Clinical examination reveals complete loss of motor, sensory, and autonomic function. Since axons distal to the site of injury have undergone Wallerian degeneration conduction is lost both at and distal to the site of injury. Providing the cause is removed, uncomplicated regeneration of axons occurs along the same pathway will occur, with recovery of function progressing from proximal to distal.
neurotmesis = nerve is completely divided or so badly disorganized that recovery
cannot occur. All the connective tissue layers of the nerve as well as the axons are disrupted. There is
axon degeneration distal to the injury. Neurotmesis may be caused by laceration or high energy traction
injuries sufficient to rupture the nerve. complete functional recovery never occurs with this type of injury.
define neuropraxia
Neurapraxia is the mildest injury to a nerve, caused by transient compression or stretch. Loss of nerve
function results from conduction block. Paralysis of muscles innervated by the nerve is complete but
some sensation may be preserved. Autonomic function may also be preserved. This type of injury will
recover completely providing the cause, for example, ongoing compression, is removed.
define axonotmesis
severe blunt injury to a nerve. This is sufficient to cause axon degeneration but the connective tissue layers of the nerve including the endoneurial tubes remain intact.

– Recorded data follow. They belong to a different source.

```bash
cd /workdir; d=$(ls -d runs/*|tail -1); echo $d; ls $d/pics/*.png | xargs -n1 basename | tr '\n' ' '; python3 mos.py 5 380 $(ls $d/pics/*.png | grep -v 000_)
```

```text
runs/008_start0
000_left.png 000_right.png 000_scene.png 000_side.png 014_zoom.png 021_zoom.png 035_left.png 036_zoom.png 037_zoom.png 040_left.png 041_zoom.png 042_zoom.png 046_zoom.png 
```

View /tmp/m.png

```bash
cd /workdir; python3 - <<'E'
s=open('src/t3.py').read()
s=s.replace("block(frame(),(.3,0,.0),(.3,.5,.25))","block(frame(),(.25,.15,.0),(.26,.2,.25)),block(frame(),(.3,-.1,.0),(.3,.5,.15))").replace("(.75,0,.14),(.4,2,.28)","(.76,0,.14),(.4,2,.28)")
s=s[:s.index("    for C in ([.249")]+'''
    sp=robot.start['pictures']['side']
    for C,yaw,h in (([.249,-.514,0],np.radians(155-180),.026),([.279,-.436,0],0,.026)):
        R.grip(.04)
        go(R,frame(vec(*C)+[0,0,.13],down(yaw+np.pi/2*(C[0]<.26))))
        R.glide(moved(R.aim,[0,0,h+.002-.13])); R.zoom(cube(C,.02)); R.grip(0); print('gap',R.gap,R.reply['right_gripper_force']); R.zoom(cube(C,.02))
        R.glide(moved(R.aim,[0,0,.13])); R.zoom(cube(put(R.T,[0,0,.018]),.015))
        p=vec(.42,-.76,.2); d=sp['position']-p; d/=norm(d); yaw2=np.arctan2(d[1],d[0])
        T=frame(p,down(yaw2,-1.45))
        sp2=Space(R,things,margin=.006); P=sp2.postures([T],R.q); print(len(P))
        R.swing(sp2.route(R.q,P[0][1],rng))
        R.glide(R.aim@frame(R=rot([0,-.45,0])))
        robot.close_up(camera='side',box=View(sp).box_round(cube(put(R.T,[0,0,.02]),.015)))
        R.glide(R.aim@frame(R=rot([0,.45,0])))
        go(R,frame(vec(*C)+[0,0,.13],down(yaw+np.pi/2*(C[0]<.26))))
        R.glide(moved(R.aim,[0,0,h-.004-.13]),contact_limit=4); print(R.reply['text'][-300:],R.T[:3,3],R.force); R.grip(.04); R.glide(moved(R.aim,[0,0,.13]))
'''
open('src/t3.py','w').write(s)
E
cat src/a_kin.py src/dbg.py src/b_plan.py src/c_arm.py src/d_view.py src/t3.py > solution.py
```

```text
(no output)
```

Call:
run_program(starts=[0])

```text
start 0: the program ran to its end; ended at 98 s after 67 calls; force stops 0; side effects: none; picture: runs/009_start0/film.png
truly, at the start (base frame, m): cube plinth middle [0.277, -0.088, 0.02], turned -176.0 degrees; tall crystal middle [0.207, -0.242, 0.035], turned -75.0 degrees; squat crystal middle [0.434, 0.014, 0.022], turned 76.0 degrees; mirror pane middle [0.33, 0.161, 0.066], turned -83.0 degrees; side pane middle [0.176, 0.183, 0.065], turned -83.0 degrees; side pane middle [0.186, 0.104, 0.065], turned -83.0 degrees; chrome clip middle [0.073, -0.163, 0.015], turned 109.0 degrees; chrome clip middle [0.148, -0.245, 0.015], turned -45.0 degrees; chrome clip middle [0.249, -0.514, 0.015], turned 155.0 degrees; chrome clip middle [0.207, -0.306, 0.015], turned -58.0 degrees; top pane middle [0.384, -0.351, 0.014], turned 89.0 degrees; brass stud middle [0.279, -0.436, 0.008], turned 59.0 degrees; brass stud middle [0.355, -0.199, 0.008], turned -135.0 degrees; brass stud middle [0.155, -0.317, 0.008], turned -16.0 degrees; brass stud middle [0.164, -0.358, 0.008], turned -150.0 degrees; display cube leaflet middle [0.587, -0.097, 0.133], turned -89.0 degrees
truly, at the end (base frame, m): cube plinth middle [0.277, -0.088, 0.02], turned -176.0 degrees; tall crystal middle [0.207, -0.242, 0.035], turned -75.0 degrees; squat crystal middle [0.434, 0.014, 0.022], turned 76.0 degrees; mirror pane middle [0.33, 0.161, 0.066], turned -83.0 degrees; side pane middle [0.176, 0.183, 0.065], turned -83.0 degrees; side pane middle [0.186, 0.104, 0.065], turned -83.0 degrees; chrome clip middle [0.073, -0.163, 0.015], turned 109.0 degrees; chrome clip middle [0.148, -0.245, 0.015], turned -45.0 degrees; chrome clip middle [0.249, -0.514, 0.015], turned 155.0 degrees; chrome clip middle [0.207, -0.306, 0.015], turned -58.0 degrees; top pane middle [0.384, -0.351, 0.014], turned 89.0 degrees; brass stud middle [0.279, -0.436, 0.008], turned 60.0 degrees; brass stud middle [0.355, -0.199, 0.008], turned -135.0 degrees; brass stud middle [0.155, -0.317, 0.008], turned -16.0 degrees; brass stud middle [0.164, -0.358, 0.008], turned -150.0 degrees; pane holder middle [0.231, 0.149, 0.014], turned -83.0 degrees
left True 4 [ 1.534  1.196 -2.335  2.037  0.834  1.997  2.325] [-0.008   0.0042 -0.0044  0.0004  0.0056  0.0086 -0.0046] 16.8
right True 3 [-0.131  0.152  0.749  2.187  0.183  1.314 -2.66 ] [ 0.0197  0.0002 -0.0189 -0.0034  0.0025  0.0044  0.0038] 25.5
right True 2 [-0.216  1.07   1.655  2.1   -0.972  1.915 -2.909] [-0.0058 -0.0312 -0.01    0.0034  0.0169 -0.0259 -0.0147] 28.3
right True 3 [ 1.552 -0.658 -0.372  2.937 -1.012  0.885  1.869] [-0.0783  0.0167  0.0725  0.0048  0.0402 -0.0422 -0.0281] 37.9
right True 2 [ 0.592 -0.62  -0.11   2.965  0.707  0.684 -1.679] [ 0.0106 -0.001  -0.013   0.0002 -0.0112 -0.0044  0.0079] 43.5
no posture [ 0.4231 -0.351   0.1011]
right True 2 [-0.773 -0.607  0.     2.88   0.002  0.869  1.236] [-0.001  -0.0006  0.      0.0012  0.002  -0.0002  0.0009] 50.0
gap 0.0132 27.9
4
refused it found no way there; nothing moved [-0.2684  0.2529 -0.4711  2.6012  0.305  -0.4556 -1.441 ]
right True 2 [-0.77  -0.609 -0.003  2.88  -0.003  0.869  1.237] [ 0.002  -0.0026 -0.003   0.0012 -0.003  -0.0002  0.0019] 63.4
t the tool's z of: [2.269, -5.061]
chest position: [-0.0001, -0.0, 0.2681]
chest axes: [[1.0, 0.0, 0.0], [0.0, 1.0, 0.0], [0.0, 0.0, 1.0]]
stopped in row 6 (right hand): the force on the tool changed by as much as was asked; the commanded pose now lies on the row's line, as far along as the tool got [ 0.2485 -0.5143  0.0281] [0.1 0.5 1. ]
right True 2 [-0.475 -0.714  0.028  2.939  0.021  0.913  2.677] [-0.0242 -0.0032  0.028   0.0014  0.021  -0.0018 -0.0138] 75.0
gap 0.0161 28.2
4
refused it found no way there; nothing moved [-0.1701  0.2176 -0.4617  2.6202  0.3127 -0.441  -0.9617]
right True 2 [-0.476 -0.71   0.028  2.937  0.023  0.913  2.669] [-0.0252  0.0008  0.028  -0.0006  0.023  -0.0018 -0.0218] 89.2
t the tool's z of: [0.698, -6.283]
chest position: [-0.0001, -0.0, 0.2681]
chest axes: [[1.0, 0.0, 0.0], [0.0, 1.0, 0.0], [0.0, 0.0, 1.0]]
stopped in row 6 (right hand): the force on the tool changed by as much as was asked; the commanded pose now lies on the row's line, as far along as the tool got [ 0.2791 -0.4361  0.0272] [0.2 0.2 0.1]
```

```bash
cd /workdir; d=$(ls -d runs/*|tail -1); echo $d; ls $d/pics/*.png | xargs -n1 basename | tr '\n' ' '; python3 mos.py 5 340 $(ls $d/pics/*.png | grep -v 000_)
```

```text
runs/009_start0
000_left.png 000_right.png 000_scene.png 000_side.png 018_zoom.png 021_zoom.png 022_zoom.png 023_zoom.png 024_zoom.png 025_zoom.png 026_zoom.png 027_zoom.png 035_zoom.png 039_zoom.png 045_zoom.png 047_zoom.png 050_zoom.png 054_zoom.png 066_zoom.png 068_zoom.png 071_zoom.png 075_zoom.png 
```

Clinical examination reveals complete loss of motor, sensory, and autonomic function. Since axons distal to the site of injury have undergone Wallerian degeneration conduction is lost both at and distal to the site of injury. Providing the cause is removed, uncomplicated regeneration of axons occurs along the same pathway will occur, with recovery of function progressing from proximal to distal.